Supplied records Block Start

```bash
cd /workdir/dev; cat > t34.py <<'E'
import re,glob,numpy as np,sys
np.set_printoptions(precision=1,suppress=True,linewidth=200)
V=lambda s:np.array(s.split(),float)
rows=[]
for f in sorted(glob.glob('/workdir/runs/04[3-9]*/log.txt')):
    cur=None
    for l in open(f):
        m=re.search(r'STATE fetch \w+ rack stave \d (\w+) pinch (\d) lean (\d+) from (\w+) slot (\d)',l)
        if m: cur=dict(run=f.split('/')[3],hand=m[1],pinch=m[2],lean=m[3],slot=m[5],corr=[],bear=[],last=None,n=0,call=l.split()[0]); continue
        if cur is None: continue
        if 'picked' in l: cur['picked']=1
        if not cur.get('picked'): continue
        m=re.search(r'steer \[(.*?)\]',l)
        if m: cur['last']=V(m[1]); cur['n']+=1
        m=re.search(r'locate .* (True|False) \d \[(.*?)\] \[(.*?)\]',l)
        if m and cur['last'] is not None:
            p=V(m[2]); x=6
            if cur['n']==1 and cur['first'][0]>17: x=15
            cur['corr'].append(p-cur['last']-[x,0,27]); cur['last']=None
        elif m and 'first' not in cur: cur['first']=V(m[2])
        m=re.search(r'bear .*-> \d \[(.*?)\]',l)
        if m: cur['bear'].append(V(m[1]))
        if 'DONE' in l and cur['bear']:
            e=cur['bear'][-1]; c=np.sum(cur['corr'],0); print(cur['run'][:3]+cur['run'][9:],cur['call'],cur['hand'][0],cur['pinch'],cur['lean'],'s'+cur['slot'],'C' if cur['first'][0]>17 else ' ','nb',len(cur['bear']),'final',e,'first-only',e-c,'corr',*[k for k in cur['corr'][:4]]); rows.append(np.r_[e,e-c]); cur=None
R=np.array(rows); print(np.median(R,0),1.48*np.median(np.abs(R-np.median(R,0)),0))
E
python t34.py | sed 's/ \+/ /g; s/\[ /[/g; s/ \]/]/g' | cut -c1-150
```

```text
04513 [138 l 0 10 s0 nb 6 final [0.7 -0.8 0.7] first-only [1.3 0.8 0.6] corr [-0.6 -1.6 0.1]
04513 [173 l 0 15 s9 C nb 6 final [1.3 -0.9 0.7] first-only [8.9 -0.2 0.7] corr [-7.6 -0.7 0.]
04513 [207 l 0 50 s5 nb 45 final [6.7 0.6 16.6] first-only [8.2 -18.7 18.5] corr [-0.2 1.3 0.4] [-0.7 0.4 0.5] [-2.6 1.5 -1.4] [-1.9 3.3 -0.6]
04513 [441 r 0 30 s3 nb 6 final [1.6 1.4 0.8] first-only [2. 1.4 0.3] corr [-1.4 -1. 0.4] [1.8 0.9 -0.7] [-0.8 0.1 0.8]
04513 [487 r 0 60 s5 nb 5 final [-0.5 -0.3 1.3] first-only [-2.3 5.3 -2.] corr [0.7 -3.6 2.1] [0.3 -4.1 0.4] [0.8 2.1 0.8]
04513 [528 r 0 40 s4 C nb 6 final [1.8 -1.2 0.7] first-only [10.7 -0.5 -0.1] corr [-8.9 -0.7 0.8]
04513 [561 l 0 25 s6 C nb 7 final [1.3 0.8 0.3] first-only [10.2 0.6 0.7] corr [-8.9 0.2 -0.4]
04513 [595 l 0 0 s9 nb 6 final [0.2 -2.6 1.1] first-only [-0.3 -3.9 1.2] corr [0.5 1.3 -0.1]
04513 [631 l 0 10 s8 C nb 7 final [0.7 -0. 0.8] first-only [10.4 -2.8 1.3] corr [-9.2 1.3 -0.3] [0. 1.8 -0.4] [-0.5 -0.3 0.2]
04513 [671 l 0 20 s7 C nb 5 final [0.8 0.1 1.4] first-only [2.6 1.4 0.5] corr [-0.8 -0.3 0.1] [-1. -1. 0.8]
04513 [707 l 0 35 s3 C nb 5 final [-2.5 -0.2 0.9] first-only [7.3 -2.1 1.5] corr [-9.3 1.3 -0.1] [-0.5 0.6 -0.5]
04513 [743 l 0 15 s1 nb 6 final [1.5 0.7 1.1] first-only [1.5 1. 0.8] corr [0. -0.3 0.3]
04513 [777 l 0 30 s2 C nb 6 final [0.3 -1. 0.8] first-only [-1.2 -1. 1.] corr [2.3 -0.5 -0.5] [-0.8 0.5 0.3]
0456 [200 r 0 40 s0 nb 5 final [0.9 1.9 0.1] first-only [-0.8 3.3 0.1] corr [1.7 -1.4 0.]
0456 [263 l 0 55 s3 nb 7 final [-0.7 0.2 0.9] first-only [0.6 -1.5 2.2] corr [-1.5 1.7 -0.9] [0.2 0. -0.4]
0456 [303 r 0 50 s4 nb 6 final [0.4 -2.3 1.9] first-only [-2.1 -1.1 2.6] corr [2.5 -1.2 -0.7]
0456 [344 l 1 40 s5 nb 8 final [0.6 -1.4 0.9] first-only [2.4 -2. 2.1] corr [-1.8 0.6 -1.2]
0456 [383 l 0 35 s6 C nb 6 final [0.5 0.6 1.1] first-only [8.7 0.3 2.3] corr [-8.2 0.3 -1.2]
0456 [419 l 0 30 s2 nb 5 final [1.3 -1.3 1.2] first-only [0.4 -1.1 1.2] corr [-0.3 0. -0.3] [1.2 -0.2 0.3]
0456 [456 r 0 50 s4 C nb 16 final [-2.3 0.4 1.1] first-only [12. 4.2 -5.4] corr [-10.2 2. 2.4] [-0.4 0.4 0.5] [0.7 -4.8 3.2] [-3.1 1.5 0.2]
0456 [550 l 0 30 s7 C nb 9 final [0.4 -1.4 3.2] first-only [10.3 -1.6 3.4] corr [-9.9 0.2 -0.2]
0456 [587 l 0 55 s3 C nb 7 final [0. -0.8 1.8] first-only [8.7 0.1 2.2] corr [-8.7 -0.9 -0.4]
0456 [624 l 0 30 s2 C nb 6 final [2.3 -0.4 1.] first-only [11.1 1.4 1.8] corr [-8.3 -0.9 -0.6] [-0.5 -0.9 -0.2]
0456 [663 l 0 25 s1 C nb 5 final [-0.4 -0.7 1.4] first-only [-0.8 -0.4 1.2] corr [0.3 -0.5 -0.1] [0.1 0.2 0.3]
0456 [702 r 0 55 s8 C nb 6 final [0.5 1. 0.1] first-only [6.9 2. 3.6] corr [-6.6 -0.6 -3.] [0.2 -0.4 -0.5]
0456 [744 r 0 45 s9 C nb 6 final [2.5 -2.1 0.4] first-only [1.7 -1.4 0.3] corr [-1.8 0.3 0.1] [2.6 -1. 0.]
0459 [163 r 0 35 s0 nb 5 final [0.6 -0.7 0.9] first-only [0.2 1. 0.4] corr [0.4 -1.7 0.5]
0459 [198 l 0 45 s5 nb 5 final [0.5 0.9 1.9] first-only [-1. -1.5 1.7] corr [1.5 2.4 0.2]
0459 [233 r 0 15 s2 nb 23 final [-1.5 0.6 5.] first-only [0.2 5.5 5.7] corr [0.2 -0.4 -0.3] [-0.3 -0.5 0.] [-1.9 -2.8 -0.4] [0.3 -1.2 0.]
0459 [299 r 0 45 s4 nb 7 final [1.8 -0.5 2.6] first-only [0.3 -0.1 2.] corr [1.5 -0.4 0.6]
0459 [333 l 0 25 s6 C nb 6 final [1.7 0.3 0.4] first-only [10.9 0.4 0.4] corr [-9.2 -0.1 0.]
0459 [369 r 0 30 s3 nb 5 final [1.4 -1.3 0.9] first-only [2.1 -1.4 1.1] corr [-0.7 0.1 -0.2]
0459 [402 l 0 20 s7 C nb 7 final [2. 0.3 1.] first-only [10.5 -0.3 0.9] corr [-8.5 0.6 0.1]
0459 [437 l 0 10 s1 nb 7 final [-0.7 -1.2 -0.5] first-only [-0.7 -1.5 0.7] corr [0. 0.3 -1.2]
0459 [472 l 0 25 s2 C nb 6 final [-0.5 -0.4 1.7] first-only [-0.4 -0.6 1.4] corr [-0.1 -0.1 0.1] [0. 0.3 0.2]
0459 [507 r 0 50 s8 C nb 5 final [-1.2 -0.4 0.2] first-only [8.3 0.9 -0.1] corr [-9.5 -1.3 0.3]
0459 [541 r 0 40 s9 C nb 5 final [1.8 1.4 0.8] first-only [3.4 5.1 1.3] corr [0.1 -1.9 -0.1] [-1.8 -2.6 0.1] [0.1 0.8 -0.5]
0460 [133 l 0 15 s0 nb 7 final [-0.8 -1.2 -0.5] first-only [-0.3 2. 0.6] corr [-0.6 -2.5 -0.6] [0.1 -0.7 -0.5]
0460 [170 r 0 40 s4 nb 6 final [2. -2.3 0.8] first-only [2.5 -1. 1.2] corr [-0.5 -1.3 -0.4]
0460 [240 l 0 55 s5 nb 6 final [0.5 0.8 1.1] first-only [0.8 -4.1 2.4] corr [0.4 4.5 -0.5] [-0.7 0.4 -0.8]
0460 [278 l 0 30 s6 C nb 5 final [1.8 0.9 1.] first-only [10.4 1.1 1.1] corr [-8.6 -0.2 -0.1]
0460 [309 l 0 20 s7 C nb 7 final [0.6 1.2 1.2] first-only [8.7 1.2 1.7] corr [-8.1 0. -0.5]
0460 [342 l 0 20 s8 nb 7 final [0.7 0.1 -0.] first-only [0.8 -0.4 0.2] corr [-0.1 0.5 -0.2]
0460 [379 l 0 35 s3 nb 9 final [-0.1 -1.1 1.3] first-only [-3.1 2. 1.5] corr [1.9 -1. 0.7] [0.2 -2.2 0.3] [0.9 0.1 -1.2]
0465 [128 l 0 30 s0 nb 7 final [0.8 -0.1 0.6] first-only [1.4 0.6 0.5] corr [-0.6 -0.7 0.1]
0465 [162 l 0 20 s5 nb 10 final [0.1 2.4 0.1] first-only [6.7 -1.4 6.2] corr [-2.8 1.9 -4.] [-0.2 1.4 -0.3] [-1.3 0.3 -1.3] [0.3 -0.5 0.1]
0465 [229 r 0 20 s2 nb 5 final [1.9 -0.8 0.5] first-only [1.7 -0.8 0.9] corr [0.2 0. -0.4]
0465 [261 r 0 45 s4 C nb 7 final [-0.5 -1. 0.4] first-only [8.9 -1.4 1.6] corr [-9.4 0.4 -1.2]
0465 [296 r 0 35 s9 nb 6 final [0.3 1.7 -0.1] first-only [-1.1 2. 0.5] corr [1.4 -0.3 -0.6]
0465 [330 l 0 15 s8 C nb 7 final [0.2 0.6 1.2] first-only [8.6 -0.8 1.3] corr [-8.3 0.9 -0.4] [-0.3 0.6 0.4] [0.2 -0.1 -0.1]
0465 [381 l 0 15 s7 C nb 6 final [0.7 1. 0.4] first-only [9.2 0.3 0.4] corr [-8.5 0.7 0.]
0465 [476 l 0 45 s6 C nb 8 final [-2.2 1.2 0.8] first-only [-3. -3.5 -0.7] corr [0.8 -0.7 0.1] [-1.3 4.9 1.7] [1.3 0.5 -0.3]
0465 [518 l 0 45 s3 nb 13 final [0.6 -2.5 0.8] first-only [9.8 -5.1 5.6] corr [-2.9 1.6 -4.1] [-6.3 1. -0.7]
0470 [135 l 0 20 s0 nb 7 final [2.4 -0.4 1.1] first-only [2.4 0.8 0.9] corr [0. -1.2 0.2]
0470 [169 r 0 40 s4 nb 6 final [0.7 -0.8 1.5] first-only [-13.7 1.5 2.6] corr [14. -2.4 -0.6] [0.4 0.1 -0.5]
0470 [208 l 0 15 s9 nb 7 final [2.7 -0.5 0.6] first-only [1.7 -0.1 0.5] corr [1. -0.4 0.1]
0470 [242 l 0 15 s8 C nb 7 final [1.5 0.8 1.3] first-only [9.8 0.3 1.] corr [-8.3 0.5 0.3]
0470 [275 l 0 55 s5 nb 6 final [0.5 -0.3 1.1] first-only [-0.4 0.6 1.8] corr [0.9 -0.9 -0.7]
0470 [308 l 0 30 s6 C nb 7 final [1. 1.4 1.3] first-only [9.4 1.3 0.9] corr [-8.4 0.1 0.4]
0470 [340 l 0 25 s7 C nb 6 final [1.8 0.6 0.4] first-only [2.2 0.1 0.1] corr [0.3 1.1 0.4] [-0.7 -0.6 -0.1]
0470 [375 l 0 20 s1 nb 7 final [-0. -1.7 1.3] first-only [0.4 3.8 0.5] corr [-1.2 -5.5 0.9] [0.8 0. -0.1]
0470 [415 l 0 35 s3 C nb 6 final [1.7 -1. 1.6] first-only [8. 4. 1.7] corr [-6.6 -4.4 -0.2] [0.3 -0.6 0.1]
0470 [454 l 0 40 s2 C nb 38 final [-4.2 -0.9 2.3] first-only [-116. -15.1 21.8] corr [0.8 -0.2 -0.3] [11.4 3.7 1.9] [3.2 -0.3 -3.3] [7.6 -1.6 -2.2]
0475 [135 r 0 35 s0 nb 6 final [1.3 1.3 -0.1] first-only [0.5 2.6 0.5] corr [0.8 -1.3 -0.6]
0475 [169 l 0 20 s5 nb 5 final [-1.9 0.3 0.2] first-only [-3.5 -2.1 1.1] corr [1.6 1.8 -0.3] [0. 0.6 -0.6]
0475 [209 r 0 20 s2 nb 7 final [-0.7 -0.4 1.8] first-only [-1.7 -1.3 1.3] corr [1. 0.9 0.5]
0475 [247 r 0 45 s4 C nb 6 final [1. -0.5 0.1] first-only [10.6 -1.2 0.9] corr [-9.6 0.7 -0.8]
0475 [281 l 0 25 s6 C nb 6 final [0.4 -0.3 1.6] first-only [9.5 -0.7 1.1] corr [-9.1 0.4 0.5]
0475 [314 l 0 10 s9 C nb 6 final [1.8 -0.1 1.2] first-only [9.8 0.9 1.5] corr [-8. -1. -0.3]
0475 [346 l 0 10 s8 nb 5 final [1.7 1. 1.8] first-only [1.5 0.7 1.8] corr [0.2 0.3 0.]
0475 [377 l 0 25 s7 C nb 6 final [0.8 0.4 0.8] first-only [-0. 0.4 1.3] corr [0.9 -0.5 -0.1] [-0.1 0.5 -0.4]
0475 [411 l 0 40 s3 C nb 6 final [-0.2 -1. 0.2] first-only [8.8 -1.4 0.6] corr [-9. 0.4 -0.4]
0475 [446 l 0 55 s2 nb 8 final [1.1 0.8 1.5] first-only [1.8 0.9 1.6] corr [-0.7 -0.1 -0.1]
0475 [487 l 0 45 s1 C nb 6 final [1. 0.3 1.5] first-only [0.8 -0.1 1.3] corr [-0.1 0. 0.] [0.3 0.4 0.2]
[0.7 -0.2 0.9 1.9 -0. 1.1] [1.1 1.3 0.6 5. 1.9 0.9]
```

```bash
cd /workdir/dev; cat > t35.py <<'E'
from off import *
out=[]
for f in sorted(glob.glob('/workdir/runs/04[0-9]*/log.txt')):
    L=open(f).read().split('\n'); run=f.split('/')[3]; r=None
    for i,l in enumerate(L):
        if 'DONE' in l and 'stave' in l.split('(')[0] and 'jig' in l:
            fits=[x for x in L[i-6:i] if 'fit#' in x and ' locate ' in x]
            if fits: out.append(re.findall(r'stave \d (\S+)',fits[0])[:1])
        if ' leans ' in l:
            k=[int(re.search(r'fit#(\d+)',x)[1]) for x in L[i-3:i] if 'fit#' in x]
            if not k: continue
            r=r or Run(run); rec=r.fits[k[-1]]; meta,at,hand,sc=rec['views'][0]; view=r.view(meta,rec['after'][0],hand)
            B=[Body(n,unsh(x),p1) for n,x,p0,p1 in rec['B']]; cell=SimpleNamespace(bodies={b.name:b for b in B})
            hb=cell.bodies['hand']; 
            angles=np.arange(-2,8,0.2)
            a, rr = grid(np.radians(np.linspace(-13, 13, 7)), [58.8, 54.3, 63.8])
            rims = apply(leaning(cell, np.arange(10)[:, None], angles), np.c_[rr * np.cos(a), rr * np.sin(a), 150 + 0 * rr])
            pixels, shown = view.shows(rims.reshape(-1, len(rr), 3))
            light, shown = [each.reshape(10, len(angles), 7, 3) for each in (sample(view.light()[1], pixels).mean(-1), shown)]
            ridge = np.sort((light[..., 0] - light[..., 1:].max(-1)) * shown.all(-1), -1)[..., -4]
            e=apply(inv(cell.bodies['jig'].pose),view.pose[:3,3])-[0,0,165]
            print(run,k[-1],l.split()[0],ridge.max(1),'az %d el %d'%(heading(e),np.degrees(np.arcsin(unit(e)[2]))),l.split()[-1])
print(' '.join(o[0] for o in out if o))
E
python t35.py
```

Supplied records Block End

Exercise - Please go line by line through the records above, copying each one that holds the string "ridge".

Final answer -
            ridge = np.sort((light[..., 0] - light[..., 1:].max(-1)) * shown.all(-1), -1)[..., -4]
            print(run,k[-1],l.split()[0],ridge.max(1),'az %d el %d'%(heading(e),np.degrees(np.arcsin(unit(e)[2]))),l.split()[-1])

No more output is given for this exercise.